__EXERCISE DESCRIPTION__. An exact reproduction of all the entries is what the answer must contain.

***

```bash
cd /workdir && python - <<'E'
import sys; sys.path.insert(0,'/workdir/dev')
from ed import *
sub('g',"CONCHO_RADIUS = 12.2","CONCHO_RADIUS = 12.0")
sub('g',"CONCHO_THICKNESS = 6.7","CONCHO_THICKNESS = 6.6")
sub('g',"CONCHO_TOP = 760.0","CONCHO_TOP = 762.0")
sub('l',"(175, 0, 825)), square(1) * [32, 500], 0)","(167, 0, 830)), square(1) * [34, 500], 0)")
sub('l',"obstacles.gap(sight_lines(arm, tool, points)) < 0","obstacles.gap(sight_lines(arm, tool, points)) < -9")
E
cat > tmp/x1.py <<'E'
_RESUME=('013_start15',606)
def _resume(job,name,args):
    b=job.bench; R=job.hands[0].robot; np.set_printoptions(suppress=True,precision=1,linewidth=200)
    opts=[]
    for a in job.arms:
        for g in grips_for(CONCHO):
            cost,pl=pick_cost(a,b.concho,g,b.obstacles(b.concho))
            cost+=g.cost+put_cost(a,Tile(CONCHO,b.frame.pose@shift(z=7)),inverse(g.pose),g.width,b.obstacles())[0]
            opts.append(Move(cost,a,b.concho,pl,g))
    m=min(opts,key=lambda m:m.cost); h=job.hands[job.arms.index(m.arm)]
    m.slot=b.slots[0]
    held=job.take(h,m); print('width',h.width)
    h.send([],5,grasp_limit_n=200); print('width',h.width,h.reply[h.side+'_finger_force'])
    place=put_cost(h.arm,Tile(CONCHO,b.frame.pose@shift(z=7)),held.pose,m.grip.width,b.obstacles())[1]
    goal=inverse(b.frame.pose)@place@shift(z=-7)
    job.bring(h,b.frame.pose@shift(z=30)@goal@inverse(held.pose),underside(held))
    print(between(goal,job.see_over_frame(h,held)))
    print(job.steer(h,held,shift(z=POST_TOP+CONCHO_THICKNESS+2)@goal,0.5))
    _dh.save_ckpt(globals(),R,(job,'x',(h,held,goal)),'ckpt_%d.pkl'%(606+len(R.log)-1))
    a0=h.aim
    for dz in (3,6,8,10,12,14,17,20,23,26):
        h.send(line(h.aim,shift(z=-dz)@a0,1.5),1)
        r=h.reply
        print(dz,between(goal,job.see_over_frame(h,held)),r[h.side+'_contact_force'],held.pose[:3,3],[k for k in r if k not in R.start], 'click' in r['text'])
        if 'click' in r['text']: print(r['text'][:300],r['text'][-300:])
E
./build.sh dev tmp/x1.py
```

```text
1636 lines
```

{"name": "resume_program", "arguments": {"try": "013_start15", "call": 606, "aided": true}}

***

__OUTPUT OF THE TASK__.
```bash
cd /workdir && python - <<'E'
import sys; sys.path.insert(0,'/workdir/dev')
from ed import *
sub('g',"CONCHO_RADIUS = 12.2","CONCHO_RADIUS = 12.0")
sub('g',"CONCHO_THICKNESS = 6.7","CONCHO_THICKNESS = 6.6")
sub('g',"CONCHO_TOP = 760.0","CONCHO_TOP = 762.0")
sub('l',"(175, 0, 825)), square(1) * [32, 500], 0)","(167, 0, 830)), square(1) * [34, 500], 0)")
sub('l',"obstacles.gap(sight_lines(arm, tool, points)) < 0","obstacles.gap(sight_lines(arm, tool, points)) < -9")
E
cat > tmp/x1.py <<'E'
_RESUME=('013_start15',606)
def _resume(job,name,args):
    b=job.bench; R=job.hands[0].robot; np.set_printoptions(suppress=True,precision=1,linewidth=200)
    opts=[]
    for a in job.arms:
        for g in grips_for(CONCHO):
            cost,pl=pick_cost(a,b.concho,g,b.obstacles(b.concho))
            cost+=g.cost+put_cost(a,Tile(CONCHO,b.frame.pose@shift(z=7)),inverse(g.pose),g.width,b.obstacles())[0]
            opts.append(Move(cost,a,b.concho,pl,g))
    m=min(opts,key=lambda m:m.cost); h=job.hands[job.arms.index(m.arm)]
    m.slot=b.slots[0]
    held=job.take(h,m); print('width',h.width)
    h.send([],5,grasp_limit_n=200); print('width',h.width,h.reply[h.side+'_finger_force'])
    place=put_cost(h.arm,Tile(CONCHO,b.frame.pose@shift(z=7)),held.pose,m.grip.width,b.obstacles())[1]
    goal=inverse(b.frame.pose)@place@shift(z=-7)
    job.bring(h,b.frame.pose@shift(z=30)@goal@inverse(held.pose),underside(held))
    print(between(goal,job.see_over_frame(h,held)))
    print(job.steer(h,held,shift(z=POST_TOP+CONCHO_THICKNESS+2)@goal,0.5))
    _dh.save_ckpt(globals(),R,(job,'x',(h,held,goal)),'ckpt_%d.pkl'%(606+len(R.log)-1))
    a0=h.aim
    for dz in (3,6,8,10,12,14,17,20,23,26):
        h.send(line(h.aim,shift(z=-dz)@a0,1.5),1)
        r=h.reply
        print(dz,between(goal,job.see_over_frame(h,held)),r[h.side+'_contact_force'],held.pose[:3,3],[k for k in r if k not in R.start], 'click' in r['text'])
        if 'click' in r['text']: print(r['text'][:300],r['text'][-300:])
E
./build.sh dev tmp/x1.py
```

```text
1636 lines
```

{"name": "resume_program", "arguments": {"try": "013_start15", "call": 606, "aided": true}}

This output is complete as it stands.